This is the second post in a three-part series about privately financed highways. Part one introduced the Indiana Toll Road privatization as an example of shoddily structured infrastructure deals. Part three looks at how faulty traffic projections lead bad projects to get built, and how the public ends up paying for those mistakes.
Macquarie Group, the gigantic Australian financial services firm with some $400 billion in assets under management, has made a lot of money in the infrastructure privatization game.
The publicly traded company owns the Brussels Airport, the Dulles Greenway, telecommunications towers in Mexico, a wind farm in Kenya, and much more. One of those assets was the Indiana Toll Road, which Macquarie purchased in 2006 with Spanish firm Ferrovial — whose most profitable assets include Heathrow Airport and the 407 toll road ringing Toronto. The Indiana Toll Road was housed in a spinoff company called ITR Concession Co. LLC., which filed for chapter 11 bankruptcy in September after a disastrous eight-year run.
Macquarie and Ferrovial paid the state of Indiana $3.8 billion for the Indiana Toll Road. At the time, it was the largest infrastructure privatization deal in U.S. history. Eight years later, the road was saddled with an astounding $5.8 billion in debt, far beyond the original, unexpectedly-high purchase price.
Traffic fell well short of the projections offered by the engineering firm Wilbur Smith (now CDM Smith), and the company blamed the bankruptcy on the fallout from the recession.
But some observers also pointed to the risky financing underlying the deal. Macquarie and Ferrovial each chipped in just $374 million of their own money to finance the deal. The other $3 billion was borrowed from seven European banks, six of which have since been bailed out by their respective governments.
Granted, the deal happened in 2006, when debt was flowing freely. According to a 2007 profile by Fortune’s Bethany McLean, Macquarie borrowed its billions using loans resembling a balloon mortgage. It would purchase a type of derivative, called an “accreting swap,” to get a low teaser interest rate, all the while assuming that a refinance was just around the corner. But when credit markets froze entirely, Macquarie couldn’t extricate itself from punishing interest payments.
McLean cited the example of the Macquarie-owned Chicago Skyway: “In 2007 the Skyway will pay interest of just $129,000 on $961 million of debt. But the interest payment for 2018 is to be $480 million — that’s not a typo.”
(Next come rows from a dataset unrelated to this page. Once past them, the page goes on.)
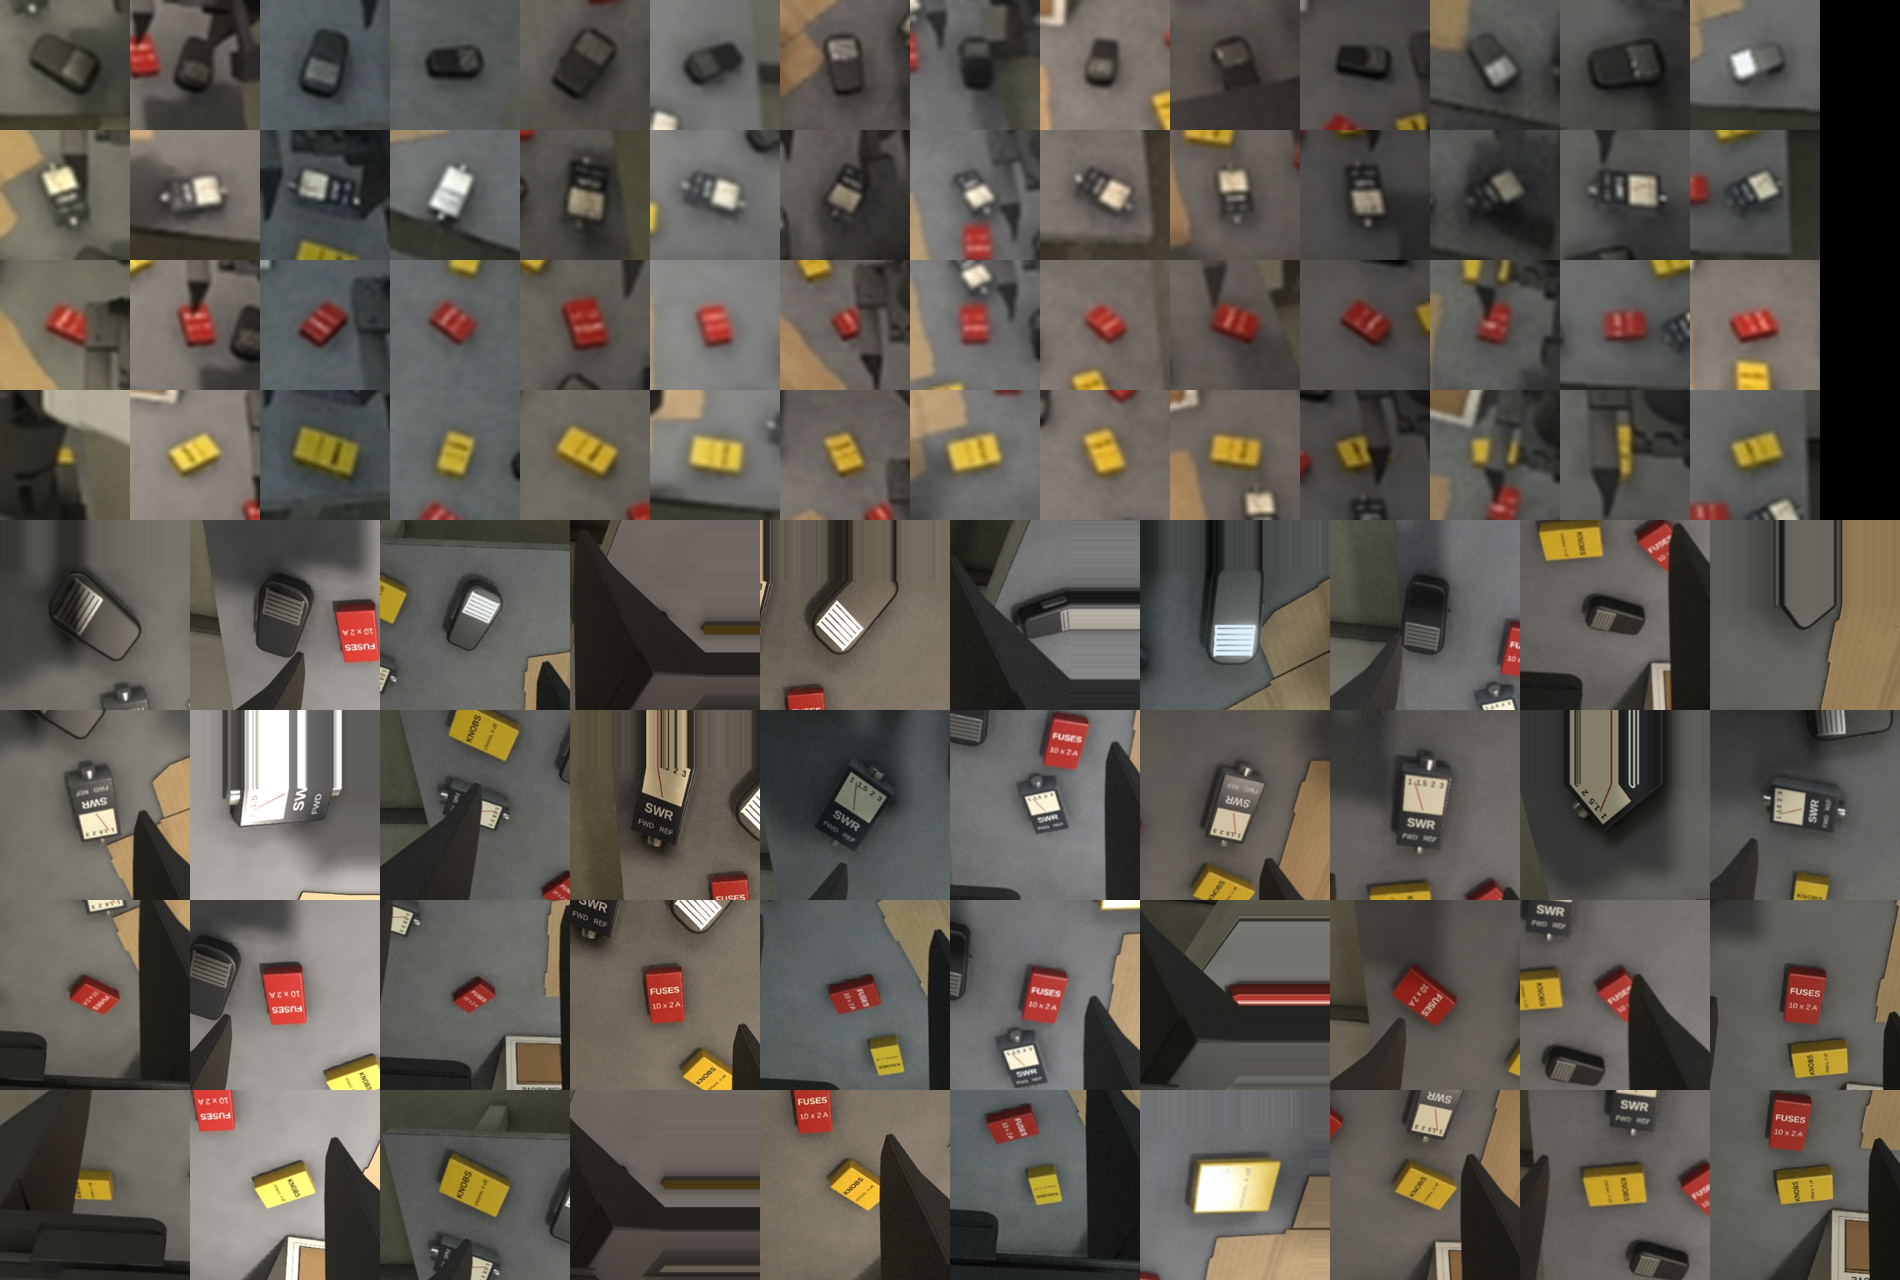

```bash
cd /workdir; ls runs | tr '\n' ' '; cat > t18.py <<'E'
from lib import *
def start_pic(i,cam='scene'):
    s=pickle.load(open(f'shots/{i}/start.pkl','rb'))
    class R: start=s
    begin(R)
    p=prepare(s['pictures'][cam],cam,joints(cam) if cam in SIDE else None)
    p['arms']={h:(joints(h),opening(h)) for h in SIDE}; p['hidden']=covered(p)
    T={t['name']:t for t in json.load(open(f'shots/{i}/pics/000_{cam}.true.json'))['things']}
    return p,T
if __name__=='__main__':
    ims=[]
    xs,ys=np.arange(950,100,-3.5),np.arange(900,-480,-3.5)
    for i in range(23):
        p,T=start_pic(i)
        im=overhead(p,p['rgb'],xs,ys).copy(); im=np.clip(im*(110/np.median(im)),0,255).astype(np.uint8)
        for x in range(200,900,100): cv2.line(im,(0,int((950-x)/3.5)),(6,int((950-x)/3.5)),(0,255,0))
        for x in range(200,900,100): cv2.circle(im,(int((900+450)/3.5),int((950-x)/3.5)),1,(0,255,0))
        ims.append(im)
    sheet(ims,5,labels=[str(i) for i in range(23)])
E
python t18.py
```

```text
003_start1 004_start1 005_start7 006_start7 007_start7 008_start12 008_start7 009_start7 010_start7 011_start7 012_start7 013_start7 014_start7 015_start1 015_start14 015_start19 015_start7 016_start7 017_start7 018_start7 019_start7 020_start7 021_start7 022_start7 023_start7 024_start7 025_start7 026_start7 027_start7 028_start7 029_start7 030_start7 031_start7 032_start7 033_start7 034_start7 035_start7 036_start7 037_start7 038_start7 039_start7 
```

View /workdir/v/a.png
That helps explain how Macquarie and Ferrovial ended up owing almost twice as much as they paid for the Indiana Toll Road, after collecting tolls for eight years.
Randy Salzman, associate editor of Thinking Highways North America, has reported extensively about similar tollway deals and their aftermath, saying it’s common for privately financed roads to go bankrupt. He says that firms acquiring infrastructure typically provide very little of their own cash, and because of a complicated mix of fees and tax breaks, they may benefit financially even when the deals go sour.
“You’d think that they wouldn’t be investing in these things because so many of them go bankrupt,” he said. “You’d think that the money would be running away.”